A few days ago, I blogged about the nagging feeling I had that some brands were piggy-backing the virus to get share of mind - in other words, promoting themselves for the benefit of their own bottom line. The response has been mixed, with some of you believing that brands can and should have a voice at this time, and that they do still matter to people. Others seemed to think that this isn’t the time to advertise. your fast food restaurant or fizzy drink, and others are of the opinion that some brands get it right while others are missing the point completely.

Right now, if you’re a producer of canned food, pasta, sauces, frozen goods and a raft of other products, it seems that there is little point in advertising as your products simply aren’t available to most of the public. If there is only brand Z mayo on the supermarket shelf, it doesn’t really matter what you think of Heinz or Hellmann’s, you need mayo and it’s the last jar. How you feel about Tesco’s own tuna versus John West is unimportant if there is none in the shop. We are currently reduced to cold war Russia-style shopping where corner shops are mobbed simply because they have just had an egg delivery. When it gets to raw, basic need, does branding matter?

I’d say yes it does. And it’s not what you might think of branding.

I don’t particularly care about the provenance of your pasta right now, or the bakery that makes your bread, or the farms producing your sausages.

That mattered in the old world.

We are now in a world where we consider ourselves fortunate if we have a choice of one. There is no point going to Waitrose with the ingredients for Ottolenghi meatballs because, once you’ve queued to get into the store, many of the ingredients simply won’t be there.

I’m not just talking supermarkets and food.

The new behaviour extends to sportswear, banks, car manufacturers, airlines – it involves everyone.

For a few years now, how brands act has risen in importance to consumers – it’s what they do rather than what they say that matters.

As an industry, it has often been difficult to see which brands are genuinely behaving in an enlightened and humane way towards people and the planet, or which are happy to execute a quick publicity stunt for an agency to enter into Cannes for a spot of personal glory. But today, in a time of crisis, everyone is not only looking at how brands behave, history will judge them.

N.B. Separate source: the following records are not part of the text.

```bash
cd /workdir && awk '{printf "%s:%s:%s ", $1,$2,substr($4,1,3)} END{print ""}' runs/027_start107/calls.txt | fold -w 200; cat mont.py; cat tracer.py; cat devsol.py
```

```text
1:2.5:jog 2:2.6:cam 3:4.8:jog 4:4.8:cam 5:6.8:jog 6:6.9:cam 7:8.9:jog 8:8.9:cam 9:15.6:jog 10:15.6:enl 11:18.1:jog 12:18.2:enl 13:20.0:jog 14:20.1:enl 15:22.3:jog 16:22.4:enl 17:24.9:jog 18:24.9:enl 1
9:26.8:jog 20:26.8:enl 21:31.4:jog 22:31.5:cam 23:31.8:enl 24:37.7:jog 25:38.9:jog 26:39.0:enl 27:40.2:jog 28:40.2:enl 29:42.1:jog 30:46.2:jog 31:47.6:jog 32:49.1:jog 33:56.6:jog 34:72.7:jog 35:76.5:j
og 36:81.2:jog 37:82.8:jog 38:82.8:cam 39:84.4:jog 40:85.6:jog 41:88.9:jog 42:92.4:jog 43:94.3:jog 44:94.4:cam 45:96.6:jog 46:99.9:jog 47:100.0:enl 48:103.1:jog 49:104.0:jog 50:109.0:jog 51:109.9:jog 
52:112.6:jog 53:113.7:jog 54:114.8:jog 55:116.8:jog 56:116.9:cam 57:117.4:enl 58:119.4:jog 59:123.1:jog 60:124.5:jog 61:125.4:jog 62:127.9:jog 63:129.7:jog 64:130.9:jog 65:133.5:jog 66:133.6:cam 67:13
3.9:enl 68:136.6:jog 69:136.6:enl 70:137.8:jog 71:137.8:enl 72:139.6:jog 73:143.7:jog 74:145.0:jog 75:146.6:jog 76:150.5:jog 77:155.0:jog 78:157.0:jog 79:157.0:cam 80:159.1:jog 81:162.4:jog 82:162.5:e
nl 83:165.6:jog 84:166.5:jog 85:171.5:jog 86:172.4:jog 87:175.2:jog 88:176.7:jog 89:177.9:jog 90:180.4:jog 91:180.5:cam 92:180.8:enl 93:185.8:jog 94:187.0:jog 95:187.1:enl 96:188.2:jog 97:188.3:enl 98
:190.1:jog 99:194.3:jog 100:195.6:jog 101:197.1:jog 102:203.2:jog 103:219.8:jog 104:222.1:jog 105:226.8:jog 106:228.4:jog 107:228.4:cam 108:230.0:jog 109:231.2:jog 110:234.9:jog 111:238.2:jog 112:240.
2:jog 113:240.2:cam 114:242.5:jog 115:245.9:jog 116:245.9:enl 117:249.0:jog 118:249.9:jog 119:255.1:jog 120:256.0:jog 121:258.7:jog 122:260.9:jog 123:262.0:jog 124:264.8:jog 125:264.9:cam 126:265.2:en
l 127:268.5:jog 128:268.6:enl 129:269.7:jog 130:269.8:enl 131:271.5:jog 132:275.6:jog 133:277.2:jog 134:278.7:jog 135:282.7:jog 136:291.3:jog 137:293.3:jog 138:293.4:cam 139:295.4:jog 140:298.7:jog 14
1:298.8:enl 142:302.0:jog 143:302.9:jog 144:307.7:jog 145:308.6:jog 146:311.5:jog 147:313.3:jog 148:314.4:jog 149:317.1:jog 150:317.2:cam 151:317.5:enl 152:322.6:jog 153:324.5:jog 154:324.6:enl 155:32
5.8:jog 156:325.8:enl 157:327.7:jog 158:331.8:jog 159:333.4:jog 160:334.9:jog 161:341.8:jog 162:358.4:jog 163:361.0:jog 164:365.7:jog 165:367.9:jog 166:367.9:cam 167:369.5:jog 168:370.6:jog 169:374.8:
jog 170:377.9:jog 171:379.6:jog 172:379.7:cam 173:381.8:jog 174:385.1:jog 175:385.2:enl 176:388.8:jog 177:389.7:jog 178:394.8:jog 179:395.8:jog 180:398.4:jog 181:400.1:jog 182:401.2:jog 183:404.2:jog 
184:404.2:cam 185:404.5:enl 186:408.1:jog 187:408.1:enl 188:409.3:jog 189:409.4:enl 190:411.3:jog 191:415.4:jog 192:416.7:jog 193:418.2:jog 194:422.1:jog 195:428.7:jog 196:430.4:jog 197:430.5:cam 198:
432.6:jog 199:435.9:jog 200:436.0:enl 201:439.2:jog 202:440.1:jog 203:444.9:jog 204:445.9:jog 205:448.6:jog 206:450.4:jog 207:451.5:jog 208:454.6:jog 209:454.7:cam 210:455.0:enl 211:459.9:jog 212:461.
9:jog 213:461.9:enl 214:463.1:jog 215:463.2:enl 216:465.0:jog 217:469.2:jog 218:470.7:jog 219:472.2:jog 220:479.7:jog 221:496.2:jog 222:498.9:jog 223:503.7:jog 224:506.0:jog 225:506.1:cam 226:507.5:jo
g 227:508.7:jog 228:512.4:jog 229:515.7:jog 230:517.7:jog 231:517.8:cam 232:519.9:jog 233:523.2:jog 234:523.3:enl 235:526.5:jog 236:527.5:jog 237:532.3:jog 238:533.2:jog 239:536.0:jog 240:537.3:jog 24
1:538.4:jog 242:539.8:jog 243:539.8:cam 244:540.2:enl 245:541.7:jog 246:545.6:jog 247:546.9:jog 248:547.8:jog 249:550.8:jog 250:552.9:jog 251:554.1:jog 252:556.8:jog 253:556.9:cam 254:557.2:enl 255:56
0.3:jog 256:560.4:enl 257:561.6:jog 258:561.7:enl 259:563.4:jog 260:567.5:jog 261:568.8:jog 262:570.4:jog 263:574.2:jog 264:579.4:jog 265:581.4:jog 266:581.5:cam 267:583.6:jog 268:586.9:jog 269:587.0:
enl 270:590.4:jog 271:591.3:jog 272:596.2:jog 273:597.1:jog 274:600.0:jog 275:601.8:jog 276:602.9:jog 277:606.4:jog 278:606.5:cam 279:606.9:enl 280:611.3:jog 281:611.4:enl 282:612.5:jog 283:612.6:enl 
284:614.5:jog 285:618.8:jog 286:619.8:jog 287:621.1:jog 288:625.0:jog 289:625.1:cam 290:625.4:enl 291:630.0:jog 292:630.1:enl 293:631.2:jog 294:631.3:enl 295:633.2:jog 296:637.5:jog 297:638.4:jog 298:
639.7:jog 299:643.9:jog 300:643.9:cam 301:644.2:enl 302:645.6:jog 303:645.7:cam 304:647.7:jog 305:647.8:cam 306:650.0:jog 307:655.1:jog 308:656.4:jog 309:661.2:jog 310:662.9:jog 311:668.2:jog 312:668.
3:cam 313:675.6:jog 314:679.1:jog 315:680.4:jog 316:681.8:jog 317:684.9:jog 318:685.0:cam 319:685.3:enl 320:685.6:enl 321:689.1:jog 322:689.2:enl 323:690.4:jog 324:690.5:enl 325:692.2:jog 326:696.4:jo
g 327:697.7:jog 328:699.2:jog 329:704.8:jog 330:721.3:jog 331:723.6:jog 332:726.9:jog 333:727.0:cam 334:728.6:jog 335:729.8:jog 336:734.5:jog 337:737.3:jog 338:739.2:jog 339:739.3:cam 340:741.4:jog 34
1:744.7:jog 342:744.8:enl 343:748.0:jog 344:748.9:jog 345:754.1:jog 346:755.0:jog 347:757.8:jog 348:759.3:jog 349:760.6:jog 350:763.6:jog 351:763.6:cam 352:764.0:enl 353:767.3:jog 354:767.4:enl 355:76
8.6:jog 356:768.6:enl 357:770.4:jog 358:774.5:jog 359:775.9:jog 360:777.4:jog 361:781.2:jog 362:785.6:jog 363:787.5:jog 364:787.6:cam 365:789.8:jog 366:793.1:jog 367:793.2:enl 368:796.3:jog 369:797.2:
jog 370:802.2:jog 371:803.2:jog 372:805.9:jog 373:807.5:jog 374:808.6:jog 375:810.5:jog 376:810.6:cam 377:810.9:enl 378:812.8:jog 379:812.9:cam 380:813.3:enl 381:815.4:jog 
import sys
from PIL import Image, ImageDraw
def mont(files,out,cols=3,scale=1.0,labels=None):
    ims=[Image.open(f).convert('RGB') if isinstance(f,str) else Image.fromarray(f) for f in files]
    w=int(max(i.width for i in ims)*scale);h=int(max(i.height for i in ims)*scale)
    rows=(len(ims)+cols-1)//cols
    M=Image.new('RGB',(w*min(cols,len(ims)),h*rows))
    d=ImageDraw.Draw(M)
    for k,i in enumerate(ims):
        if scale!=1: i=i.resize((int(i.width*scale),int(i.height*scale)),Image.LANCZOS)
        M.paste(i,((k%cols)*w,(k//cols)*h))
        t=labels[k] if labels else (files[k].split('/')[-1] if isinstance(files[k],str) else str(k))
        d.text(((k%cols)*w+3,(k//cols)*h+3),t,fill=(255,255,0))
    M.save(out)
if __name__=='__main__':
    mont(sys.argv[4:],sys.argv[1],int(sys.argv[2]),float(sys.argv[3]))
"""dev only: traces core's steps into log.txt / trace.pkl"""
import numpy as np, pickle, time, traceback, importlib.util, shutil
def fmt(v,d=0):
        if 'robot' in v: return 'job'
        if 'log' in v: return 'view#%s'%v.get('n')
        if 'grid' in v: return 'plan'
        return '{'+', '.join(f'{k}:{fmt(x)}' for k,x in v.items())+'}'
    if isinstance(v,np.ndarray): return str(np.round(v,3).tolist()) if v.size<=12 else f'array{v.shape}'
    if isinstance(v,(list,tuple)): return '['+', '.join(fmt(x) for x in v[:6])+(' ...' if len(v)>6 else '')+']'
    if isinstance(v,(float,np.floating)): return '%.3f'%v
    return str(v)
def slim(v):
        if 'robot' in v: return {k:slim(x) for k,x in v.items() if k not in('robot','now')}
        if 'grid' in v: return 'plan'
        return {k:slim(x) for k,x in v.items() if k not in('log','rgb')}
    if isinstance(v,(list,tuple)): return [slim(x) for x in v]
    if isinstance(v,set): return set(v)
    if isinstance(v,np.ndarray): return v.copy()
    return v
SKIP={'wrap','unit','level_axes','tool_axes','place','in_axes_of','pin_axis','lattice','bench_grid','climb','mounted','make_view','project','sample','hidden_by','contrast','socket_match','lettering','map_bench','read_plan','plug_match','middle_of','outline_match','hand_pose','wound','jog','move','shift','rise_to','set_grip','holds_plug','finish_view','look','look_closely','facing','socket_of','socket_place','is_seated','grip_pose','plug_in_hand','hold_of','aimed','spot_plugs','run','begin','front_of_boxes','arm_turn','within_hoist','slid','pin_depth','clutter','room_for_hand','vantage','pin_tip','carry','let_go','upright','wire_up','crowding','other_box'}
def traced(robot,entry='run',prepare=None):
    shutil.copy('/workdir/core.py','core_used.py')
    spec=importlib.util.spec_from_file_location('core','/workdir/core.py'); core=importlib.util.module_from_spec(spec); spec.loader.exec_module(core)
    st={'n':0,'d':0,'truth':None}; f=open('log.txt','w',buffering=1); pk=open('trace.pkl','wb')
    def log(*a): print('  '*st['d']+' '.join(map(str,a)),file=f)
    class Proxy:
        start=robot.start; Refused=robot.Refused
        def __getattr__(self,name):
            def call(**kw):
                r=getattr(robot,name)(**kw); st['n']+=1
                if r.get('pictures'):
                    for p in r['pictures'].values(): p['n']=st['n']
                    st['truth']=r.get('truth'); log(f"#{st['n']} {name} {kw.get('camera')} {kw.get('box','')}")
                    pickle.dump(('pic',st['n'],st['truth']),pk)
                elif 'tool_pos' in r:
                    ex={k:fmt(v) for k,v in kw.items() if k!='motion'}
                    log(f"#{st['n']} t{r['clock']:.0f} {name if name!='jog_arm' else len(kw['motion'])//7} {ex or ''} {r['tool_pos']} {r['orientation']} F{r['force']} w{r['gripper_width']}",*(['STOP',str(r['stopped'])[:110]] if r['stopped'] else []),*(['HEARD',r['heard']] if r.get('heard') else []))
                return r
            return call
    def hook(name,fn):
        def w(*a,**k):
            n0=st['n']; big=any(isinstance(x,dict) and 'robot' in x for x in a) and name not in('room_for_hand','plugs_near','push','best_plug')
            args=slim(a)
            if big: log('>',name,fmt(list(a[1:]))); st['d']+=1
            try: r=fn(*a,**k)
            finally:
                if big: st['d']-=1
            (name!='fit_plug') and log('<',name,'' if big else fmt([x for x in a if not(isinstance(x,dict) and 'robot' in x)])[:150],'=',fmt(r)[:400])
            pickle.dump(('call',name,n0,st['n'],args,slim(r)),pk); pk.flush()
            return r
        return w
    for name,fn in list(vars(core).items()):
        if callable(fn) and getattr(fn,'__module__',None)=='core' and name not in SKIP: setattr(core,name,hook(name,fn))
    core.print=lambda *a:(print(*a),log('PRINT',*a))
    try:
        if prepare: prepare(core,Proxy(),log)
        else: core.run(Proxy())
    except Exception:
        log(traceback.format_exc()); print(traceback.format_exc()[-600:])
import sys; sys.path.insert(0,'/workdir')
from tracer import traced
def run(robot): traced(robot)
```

Some banks were fast to offer mortgage holidays. Others dawdled and created huge anxiety for trapped customers with no foreseeable income to pay off their loans.

Iceland were the first supermarket to open an hour early for older and more vulnerable shoppers.

Zara is making face masks.

Louis Vuitton is producing hand sanitizer instead of perfume.

It’s not enough any more to write snappy headlines telling us to stay in.

That’s called being opportunistic.

Cashing in on the virus to talk about yourself.

Actually rolling their sleeves up and helping the world is what we want and expect our brands to do now.

To quote Gladiator, what we do in life echoes in eternity.

Consumers have long memories, and those brands which forget for a moment that they need to sell stuff and who act with humanity and compassion are the ones that will reap the dividends when all this is over.